El 20 de agosto del año 2002 la Federación de Maestros de Puerto Rico ratificó su segundo convenio colectivo en la historia. Ese convenio colectivo no estuvo exento de debates, controversias y discusiones tanto entre el patrono y el liderato sindical, como entre el magisterio militante. La ley 45 de Sindicación de Empleados Públicos que abrió la puerta para la negociación de claúsulas económicas y de condiciones de trabajo para los empleados públicos del gobierno central, fue también su condena.
Durante la década de los 90, el magisterio, siendo uno de los sectores más numerosos y mejor organizados del empleo público, se convirtió en un poder político important. La FMPR junto a las organizaciones bonafide formaban, de facto, un bloque de resistencia obrera importante. Sin embargo su poder estaba limitado por su falta de reconocimiento para la negociación y la ausencia del derecho a la huelga. Si necesidad de ley que los facultara, estas uniones ejercían lo que se considera un derecho inalienable de toda trabajadora y trabajador, el derecho a organizarse para exigir mejoras en sus condiciones de trabajo y sustento, incluyendo el derecho a la huelga.
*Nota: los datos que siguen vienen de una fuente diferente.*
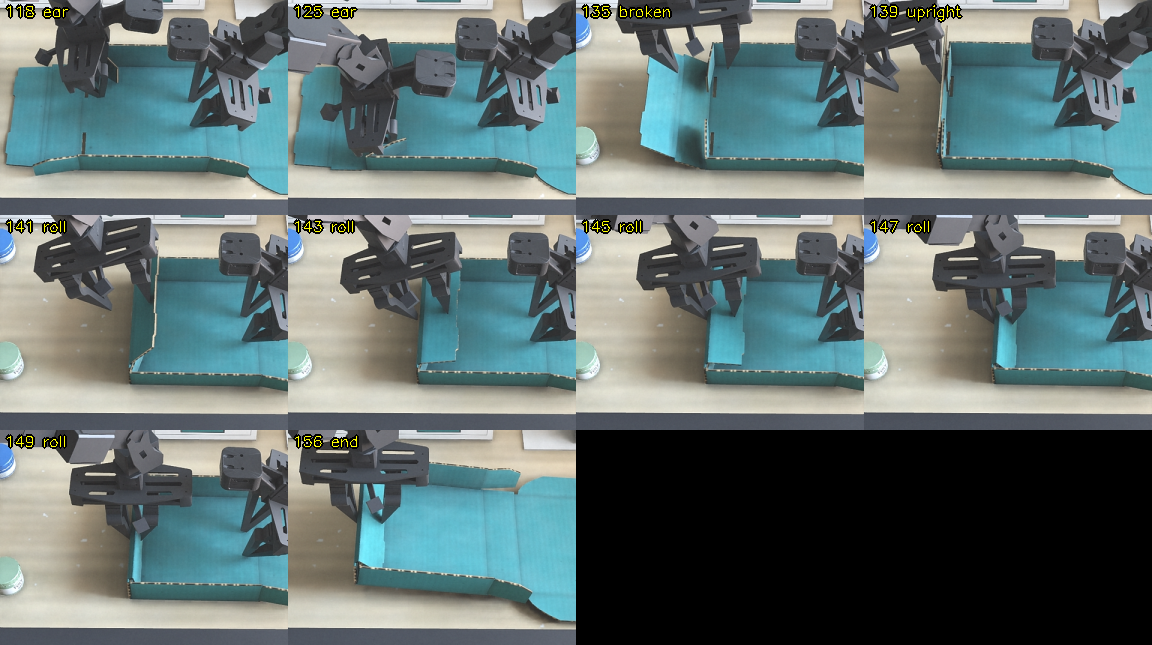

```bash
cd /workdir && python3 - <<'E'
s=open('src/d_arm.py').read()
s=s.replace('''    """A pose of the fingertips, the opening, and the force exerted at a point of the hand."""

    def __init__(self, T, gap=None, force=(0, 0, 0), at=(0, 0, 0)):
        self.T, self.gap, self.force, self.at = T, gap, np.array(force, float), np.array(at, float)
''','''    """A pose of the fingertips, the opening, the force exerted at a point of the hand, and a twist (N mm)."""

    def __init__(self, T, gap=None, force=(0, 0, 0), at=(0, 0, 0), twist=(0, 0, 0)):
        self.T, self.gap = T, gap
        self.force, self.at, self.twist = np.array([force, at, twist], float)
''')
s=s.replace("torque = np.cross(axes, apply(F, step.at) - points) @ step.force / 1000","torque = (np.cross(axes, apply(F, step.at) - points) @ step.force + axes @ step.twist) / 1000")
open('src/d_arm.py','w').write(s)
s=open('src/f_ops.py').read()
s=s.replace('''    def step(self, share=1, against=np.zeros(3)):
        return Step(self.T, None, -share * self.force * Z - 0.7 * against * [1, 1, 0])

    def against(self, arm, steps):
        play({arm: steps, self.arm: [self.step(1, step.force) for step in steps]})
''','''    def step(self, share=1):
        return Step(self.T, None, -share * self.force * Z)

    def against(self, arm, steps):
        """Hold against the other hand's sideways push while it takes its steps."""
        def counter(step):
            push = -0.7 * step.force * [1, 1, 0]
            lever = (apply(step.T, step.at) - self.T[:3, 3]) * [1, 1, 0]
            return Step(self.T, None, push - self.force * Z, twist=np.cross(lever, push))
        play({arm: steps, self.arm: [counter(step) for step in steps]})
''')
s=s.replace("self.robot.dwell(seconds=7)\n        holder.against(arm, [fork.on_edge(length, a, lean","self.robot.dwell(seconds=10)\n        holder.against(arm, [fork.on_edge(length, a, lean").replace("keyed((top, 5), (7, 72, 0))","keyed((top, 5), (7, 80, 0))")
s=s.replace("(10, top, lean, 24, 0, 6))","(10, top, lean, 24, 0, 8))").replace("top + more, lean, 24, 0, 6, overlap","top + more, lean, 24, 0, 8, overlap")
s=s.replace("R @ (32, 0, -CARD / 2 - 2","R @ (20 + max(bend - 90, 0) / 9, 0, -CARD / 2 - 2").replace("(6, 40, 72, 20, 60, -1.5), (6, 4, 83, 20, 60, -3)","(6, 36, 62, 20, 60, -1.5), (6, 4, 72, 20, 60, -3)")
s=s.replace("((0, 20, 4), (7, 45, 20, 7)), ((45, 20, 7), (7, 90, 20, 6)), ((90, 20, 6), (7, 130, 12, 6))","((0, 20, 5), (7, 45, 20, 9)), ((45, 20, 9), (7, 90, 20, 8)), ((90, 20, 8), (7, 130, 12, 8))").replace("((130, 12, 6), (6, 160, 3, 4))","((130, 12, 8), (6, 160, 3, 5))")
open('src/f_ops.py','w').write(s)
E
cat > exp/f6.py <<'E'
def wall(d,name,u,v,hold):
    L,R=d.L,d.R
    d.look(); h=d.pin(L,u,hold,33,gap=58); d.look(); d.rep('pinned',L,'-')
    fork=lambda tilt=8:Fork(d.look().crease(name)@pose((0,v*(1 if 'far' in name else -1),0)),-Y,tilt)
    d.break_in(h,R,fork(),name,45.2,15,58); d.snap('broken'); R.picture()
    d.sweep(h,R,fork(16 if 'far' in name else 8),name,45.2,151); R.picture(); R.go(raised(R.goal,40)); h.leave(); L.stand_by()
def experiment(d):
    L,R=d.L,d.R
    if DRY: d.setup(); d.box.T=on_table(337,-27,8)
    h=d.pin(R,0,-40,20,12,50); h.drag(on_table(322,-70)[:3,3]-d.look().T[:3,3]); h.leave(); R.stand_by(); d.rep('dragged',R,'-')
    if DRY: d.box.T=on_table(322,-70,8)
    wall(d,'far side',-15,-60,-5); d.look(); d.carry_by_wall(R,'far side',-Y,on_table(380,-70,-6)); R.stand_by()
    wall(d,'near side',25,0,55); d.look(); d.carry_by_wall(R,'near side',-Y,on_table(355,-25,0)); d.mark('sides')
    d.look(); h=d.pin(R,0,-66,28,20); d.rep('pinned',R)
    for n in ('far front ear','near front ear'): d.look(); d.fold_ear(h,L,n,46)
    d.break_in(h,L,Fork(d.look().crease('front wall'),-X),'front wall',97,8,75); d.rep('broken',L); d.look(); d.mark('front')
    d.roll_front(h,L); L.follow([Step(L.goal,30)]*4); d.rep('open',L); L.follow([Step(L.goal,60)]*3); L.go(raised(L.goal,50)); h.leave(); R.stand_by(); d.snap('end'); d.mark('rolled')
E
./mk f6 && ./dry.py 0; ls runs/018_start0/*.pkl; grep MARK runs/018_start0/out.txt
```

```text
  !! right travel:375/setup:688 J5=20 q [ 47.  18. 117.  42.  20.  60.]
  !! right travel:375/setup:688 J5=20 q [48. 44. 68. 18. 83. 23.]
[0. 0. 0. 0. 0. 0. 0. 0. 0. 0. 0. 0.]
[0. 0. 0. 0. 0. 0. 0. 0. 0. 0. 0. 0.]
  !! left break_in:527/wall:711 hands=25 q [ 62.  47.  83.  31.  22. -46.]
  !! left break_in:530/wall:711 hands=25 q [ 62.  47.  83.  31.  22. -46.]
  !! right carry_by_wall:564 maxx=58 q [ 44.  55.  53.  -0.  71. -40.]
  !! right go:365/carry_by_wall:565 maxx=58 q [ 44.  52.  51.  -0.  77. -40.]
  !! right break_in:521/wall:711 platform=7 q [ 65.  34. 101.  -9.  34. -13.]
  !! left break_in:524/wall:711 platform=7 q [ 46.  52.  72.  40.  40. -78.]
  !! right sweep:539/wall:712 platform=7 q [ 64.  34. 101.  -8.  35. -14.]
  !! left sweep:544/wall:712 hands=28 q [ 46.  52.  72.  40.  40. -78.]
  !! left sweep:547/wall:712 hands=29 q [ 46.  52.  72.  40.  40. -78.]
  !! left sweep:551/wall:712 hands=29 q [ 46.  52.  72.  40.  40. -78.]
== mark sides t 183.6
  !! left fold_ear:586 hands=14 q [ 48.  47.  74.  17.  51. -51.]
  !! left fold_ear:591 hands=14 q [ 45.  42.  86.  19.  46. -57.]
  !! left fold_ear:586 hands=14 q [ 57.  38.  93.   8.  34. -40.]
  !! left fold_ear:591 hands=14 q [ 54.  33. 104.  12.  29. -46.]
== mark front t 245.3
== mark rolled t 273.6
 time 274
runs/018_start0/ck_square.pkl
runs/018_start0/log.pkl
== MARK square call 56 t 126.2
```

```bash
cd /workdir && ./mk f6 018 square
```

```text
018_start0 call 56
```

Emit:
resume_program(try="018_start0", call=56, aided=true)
La falta de reconocimiento del estado a estas uniones se convirtió en un problema político para el programa neoliberal y privatizador. Este problema se hizo evidente por la amplia solidarida desplegada por los unionados en la huelga contra la privatización de la telefónica. Como una de las consecuencias de este proceso, surge el interés de sectores del estado de controlar o destruir el poder obrero alcanzado por las uniones bonafide. La ley 45 de sindicación llegó como producto del reclamo de los sectores que pedían el derecho a la negociación colectiva, pero fue adaptada a la medida de las uniones chupacuotas extranjeras que cabildearon para entrar en el nicho del empleo público en Puerto Rico. La ley 45 por un lado garantiza el derecho a la negociación colectiva, pero por el otro lado creó el mecanismo para la domesticación de las uniones que se sometieran a ella por medio de las decertificaciones. La ley es tan atinada en su objetivo domesticador que los grupos syndicates que se negacen a formar parte de la representación exclusiva estaban a merced de las sanciones de esta ley: prohibición de exisitir, cobrar cuotas y sus lideratos descalificados de regresar a dirigir esa u otra unión. Hay quienes miden el éxito de la ley por la cantidad de cuotas recibidas, en vez de por el poder político ganado o perdido.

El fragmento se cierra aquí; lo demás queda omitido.